Press Release

Release Date: October 16, 2024
by Chickasaw Nation Media Relations Office

WASHINGTON, D.C. – The White House recently announced U.S. President Joe Biden’s inclusion of a Chickasaw legal scholar among several new appointments to the Community Development Advisory Board (the Advisory Board).

Chickasaw citizen Janie Simms Hipp, J.D., LL.M., was appointed to the 15-person federal advisory committee to the U.S. Department of the Treasury’s Community Development Financial Institutions Fund (CDFI Fund). The function of the Advisory Board is to advise the CDFI Fund’s director on the policies regarding the activities and programs of the CDFI Fund.

Hipp serves as the founding CEO of Native Agriculture Financial Services (NAFS), a nonprofit financing institution within the Farm Credit system of lending institutions. NAFS focuses on meeting the capital access needs of First American farmers, ranchers, fishers, and forest land operators and their rural communities.

Hipp is also the founding CEO of the Native American Agriculture Fund, the nation’s largest philanthropic organization focusing solely on improving Native food and agriculture and was the founder of the Indigenous Food and Agriculture Initiative at the University of Arkansas School of Law.
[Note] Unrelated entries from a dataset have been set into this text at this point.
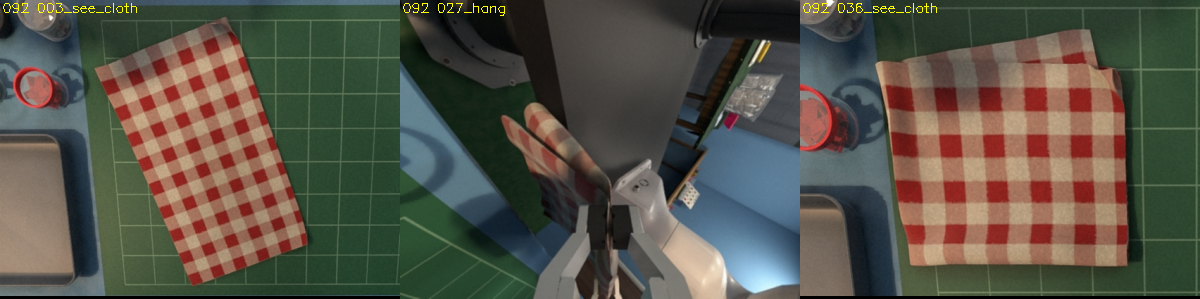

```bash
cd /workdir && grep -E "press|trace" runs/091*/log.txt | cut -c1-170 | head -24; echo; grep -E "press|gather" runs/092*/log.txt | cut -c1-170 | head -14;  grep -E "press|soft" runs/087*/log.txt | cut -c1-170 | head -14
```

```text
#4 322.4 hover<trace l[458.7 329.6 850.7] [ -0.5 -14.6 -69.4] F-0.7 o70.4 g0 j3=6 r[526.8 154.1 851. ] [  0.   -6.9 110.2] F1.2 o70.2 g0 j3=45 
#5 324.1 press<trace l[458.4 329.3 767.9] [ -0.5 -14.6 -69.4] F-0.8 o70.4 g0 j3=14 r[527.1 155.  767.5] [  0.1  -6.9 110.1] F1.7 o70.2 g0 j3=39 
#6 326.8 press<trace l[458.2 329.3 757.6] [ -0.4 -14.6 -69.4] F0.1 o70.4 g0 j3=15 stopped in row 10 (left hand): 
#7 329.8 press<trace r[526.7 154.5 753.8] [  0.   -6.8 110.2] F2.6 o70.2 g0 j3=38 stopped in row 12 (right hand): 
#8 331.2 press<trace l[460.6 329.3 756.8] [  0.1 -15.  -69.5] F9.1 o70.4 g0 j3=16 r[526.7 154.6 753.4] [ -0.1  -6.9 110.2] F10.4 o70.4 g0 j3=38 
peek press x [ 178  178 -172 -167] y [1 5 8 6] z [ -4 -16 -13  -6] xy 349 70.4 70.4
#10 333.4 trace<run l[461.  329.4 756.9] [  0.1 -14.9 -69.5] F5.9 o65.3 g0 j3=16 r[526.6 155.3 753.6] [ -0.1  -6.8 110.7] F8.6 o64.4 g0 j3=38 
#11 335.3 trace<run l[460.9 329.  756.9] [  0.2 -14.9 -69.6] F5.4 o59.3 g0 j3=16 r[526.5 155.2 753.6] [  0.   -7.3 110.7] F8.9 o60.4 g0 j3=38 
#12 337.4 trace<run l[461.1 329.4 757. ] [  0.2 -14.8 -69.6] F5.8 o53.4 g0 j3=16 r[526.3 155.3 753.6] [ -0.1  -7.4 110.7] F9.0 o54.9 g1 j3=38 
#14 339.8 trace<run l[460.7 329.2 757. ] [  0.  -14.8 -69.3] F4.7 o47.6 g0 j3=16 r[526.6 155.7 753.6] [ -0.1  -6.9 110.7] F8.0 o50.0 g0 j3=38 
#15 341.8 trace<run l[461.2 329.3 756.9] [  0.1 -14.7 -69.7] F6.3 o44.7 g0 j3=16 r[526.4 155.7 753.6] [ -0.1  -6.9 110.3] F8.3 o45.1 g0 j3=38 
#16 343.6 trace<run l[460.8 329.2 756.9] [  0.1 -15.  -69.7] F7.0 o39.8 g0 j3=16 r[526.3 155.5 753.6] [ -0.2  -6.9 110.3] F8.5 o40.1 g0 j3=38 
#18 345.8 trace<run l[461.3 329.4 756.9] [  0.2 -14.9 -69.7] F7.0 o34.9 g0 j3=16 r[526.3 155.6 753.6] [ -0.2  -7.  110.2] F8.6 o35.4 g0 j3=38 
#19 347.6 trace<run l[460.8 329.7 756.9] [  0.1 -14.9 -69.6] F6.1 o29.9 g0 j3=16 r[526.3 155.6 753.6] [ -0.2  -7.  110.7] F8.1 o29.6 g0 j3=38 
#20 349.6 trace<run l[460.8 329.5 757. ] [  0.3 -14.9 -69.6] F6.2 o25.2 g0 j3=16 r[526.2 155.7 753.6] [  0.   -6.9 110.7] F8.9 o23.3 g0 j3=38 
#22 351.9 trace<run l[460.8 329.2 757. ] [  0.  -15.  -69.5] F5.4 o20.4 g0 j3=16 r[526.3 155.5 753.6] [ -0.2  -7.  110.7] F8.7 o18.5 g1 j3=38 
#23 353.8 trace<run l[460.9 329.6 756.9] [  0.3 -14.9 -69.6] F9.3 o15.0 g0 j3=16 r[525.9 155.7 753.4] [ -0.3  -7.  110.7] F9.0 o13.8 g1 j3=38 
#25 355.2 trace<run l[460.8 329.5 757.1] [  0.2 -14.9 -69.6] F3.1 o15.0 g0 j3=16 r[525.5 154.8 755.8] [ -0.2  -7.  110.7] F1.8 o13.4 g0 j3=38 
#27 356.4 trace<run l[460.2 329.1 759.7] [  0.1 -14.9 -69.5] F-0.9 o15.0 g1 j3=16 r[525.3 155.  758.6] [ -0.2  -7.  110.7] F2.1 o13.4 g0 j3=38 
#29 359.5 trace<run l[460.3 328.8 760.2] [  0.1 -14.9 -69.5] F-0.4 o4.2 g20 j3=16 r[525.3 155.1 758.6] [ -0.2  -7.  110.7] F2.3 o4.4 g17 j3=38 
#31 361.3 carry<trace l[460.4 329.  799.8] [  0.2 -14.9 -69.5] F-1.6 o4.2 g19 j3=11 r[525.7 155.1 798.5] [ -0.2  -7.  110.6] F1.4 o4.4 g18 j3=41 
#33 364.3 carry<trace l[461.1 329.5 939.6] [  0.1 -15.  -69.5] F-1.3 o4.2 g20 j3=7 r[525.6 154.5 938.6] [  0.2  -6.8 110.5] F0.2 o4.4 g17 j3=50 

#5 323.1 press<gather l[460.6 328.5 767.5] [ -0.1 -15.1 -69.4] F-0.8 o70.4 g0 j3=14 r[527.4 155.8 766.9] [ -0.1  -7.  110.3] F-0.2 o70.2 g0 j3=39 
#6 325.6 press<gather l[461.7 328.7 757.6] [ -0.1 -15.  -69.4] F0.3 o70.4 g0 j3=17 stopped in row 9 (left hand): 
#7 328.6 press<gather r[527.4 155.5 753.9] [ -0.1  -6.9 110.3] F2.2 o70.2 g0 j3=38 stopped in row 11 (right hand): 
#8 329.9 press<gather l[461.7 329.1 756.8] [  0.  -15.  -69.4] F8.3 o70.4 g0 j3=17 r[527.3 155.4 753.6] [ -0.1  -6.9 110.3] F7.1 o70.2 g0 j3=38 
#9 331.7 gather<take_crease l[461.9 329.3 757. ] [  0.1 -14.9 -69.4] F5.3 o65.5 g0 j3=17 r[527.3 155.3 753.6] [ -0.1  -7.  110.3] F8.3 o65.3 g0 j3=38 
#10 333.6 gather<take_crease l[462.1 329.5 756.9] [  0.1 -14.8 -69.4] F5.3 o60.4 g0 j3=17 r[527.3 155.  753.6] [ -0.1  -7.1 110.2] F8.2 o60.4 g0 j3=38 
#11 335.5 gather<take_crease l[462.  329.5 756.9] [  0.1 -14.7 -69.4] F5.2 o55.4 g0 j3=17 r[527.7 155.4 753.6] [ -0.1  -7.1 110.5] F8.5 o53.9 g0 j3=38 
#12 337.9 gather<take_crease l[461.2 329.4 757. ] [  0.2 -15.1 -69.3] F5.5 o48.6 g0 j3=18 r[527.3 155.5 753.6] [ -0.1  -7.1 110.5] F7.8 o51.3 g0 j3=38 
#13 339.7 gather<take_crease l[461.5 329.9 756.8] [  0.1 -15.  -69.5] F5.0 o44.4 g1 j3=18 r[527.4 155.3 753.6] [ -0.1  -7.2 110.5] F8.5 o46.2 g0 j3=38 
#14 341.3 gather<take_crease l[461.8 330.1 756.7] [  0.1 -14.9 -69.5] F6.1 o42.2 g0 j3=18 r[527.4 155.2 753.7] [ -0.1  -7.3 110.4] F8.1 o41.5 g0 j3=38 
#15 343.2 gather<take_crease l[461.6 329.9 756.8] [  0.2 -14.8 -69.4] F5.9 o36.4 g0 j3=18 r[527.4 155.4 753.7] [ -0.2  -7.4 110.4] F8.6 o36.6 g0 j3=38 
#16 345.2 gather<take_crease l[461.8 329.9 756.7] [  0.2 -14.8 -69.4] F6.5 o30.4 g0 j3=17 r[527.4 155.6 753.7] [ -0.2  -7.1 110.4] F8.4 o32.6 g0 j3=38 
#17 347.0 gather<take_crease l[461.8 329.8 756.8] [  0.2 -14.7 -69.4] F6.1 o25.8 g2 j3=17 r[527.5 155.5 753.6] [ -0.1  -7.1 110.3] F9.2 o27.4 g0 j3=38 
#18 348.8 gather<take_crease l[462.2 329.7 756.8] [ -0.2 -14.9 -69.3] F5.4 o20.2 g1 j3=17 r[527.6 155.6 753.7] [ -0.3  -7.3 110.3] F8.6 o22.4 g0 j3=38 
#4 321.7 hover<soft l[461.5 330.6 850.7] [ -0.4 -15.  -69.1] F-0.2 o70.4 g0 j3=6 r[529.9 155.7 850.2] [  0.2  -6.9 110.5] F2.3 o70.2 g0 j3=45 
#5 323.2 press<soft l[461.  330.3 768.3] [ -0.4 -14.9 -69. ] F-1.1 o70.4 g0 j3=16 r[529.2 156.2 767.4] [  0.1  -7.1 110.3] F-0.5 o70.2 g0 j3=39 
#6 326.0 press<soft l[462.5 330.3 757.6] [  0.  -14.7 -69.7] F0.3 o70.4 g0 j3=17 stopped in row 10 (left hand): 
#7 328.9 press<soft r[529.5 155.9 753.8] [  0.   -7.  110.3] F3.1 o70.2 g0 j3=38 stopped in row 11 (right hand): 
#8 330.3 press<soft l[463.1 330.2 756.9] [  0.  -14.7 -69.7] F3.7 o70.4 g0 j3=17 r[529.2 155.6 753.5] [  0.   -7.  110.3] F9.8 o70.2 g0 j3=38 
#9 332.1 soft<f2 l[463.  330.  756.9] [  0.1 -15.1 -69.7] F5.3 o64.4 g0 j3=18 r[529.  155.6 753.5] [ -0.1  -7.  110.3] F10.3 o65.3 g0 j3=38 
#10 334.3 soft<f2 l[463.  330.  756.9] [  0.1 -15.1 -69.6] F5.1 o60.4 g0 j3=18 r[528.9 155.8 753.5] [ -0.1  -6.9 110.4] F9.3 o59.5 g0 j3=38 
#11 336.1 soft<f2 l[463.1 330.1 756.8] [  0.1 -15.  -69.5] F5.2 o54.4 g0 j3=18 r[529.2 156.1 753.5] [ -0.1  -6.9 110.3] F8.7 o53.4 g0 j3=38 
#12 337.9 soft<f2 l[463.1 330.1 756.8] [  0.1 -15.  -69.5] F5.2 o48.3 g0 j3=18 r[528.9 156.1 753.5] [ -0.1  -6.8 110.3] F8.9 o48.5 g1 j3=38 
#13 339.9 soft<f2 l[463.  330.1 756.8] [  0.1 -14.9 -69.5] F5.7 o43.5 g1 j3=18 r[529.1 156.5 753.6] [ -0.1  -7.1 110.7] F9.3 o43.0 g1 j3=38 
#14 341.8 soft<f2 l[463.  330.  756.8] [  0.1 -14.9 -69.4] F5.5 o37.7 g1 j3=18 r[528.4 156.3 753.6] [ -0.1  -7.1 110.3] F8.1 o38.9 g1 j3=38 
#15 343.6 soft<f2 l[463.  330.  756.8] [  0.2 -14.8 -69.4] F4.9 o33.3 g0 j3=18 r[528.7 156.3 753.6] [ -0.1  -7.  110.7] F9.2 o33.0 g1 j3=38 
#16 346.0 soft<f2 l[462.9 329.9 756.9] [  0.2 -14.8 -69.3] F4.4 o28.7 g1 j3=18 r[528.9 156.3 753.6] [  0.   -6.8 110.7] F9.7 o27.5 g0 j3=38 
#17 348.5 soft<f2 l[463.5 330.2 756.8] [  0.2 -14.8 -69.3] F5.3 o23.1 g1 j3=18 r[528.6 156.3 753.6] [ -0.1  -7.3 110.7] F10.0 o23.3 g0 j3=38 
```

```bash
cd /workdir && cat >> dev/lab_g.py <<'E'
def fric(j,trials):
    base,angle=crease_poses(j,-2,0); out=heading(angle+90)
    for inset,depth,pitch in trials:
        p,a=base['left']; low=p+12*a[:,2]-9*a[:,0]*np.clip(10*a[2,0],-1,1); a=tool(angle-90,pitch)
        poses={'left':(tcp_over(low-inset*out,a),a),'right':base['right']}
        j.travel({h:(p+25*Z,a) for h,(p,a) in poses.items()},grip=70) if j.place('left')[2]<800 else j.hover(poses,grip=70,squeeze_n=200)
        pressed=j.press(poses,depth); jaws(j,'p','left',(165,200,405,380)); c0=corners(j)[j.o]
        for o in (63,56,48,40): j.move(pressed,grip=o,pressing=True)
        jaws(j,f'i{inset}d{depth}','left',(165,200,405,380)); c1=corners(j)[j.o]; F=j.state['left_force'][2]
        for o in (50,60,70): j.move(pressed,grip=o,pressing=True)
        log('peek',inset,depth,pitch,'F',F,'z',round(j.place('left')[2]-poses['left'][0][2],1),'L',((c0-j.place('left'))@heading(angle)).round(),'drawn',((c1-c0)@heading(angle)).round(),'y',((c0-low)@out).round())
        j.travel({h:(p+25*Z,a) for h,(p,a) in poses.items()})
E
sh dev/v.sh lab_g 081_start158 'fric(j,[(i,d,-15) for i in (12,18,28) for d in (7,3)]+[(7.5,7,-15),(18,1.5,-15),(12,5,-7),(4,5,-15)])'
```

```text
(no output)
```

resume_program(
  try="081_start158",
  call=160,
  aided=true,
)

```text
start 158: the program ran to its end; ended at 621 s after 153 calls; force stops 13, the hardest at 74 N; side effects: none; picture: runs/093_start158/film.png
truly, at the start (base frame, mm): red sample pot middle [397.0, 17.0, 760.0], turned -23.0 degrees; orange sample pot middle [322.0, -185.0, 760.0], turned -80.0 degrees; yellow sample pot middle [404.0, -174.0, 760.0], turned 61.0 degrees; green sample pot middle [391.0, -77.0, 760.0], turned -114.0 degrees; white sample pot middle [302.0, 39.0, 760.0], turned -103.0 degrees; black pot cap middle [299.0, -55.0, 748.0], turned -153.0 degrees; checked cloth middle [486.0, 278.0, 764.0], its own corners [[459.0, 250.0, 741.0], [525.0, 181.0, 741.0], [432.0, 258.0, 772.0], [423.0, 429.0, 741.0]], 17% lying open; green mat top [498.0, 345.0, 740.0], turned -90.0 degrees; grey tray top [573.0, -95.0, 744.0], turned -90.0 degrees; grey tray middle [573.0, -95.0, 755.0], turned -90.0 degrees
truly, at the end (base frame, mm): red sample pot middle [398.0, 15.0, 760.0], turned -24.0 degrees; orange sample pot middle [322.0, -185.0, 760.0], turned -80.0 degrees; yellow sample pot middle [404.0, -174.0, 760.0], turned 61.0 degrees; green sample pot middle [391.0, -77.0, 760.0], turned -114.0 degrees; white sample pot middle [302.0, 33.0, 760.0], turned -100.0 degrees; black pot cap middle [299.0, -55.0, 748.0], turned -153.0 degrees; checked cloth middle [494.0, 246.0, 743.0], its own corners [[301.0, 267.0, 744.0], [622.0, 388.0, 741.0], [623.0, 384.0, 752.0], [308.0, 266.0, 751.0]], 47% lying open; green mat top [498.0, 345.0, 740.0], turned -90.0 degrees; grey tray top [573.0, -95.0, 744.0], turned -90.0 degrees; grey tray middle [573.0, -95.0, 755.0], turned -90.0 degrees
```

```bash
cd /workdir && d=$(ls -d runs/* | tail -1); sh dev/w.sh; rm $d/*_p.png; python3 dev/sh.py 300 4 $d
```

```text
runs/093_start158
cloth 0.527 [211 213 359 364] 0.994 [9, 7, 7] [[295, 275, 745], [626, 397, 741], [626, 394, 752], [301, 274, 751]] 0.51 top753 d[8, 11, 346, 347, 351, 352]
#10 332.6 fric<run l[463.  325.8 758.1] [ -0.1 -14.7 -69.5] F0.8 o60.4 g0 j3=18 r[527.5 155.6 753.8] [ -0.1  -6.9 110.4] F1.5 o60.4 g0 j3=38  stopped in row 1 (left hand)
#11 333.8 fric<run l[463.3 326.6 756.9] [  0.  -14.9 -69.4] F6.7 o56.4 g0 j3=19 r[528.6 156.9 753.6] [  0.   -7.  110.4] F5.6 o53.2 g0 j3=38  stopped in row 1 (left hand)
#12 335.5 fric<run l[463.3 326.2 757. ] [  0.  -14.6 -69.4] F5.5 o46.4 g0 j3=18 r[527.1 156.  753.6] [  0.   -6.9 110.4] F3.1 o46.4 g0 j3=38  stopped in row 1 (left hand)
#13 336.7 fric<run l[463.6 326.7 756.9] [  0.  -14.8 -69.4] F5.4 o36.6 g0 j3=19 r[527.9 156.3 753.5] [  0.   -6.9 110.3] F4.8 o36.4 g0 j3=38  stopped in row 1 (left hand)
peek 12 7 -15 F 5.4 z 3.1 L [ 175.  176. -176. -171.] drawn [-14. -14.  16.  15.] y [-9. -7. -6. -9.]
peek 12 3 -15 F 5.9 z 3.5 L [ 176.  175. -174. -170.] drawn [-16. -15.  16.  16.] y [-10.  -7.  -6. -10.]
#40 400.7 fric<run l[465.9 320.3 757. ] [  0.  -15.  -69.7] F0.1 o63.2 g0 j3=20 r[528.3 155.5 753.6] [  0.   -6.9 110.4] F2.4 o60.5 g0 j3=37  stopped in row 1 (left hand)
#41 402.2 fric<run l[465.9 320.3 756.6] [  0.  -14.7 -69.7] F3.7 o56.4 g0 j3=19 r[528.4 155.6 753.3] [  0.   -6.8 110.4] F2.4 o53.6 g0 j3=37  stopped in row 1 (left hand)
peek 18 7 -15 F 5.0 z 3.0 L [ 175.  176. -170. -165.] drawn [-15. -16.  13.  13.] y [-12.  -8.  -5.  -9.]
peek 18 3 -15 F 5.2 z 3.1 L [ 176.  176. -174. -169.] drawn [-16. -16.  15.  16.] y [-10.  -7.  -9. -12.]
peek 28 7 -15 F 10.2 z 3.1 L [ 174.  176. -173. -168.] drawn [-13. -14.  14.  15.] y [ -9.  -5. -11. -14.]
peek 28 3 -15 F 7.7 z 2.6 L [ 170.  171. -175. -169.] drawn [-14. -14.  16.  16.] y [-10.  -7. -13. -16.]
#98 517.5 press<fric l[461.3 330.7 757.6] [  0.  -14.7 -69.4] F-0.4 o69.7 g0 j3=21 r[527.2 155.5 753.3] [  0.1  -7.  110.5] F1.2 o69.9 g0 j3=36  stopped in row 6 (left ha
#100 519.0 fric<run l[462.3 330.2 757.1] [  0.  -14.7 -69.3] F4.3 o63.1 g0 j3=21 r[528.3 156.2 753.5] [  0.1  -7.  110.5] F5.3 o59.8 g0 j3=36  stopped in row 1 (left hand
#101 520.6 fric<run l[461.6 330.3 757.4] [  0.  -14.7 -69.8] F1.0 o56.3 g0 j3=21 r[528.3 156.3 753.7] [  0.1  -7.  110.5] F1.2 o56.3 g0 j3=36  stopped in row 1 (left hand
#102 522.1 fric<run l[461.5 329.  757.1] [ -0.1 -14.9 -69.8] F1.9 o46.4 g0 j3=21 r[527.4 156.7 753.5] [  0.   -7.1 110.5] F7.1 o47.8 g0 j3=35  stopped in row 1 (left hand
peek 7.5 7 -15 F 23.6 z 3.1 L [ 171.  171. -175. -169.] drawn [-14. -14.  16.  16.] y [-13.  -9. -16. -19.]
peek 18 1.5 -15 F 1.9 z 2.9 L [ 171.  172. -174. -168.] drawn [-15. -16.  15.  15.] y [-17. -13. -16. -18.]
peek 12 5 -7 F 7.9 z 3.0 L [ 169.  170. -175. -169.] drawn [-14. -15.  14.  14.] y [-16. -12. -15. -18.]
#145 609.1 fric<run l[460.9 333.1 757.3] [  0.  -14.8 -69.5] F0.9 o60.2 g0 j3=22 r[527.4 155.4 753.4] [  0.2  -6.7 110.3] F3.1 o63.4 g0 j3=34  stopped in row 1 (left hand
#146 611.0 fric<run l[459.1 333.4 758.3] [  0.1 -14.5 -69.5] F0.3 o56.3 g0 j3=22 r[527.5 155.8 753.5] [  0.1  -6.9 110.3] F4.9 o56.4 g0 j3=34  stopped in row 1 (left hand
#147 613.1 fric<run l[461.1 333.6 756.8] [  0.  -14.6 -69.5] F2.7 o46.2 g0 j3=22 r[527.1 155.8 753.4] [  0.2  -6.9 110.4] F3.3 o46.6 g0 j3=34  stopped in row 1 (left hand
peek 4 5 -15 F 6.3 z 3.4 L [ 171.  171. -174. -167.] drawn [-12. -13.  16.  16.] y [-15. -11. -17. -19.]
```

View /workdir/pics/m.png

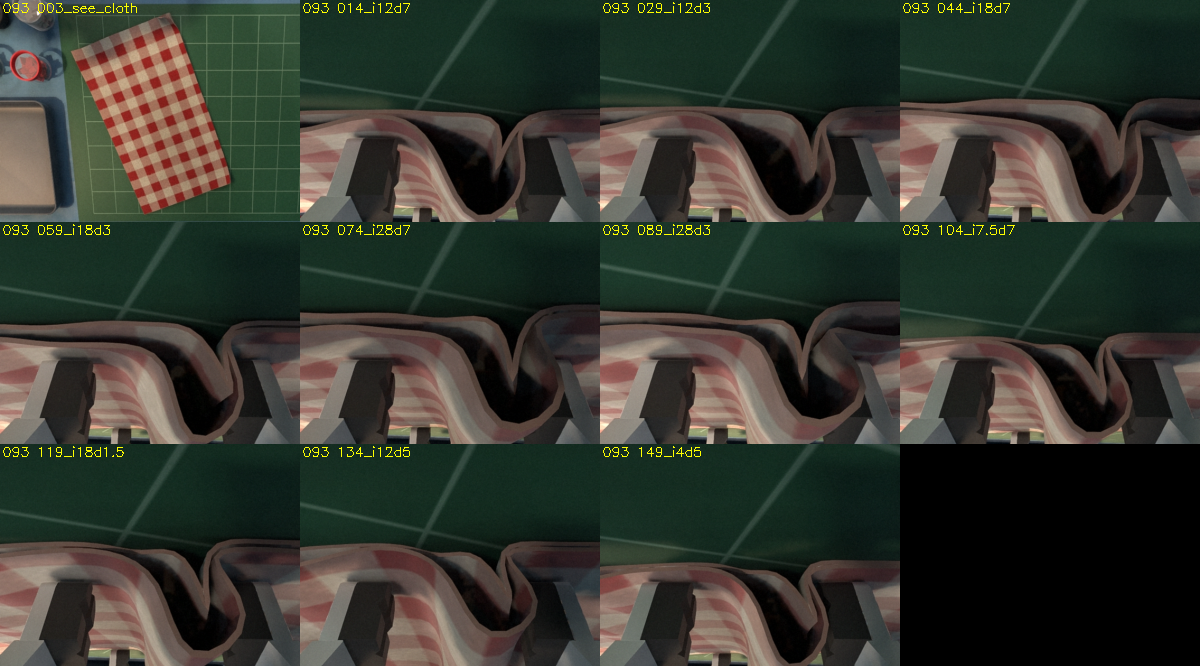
Hipp is a member of the Chickasaw Hall of Fame. She was raised in Idabel, Oklahoma, and now resides in Fayetteville, Arkansas.

Prior to leading NAFS, she served as the general counsel of the United States Department of Agriculture (USDA). Hipp is the first enrolled member of a First American tribe to serve as USDA general counsel, and the fourth woman to serve since 1905.

She previously served USDA Secretary Thomas J. Vilsack during the Obama-Biden administration as a senior advisor and was the founding director of the Office of Tribal Relations at USDA. She also previously served as a national program leader at the National Institute of Food and Agriculture, and a senior official within the risk management agency.

Hipp has almost 40 years of experience in agricultural law, having begun her work during the 1980s farm financial crisis. She is a recognized expert in agricultural law and in the intersection of agricultural law and Indian law. She has been honored by University of Arkansas and Oklahoma City University where she received her LL.M. in agriculture and food law, and her J.D., respectively, and by numerous other organizations for her expertise and leadership.

Hipp is the granddaughter of the late Chickasaw citizen Irene Spencer Simms, an original enrollee. Her father was Thomas Spencer Simms, and her uncle was Barry Simms, who practiced law in Oklahoma for more than 50 years.

About the CDFI Fund

The Sept. 19 meeting of the Advisory Board commemorated the 30th anniversary of the establishment of the CDFI Fund.

In addition to Hipp, President Biden appointed three private citizens who are new to the Advisory Board, including Manuel Chinea, New York; Mark Kaufman, Baltimore, Maryland; and Susan Chapman Plumb, Hulbert, Oklahoma, who serves as board chair and chief executive officer of Local Bank and is a citizen of the Cherokee Nation.

“I am pleased to congratulate and welcome this esteemed group of professionals who share the CDFI Fund’s vision of an America in which all people and communities have access to the investment capital and financial services they need to prosper,” said CDFI Fund Director Pravina Raghavan.

The president also reappointed five private citizens who have served on the Advisory Board since September 2021.

Since its creation in 1994, the CDFI Fund has awarded more than $7.4 billion to Certified Community Development Financial Institutions (CDFIs), community development organizations, and financial institutions through the CDFI Program, the Bank Enterprise Awards Program, the Capital Magnet Fund, the Financial Education and Counseling Pilot Program and the Native American CDFI Assistance Program. In addition, the CDFI Fund has allocated more than $76 billion in tax credit allocation authority to community development entities through the New Markets Tax Credit Program and guaranteed nearly $2.5 billion in bonds through the CDFI Bond Guarantee Program.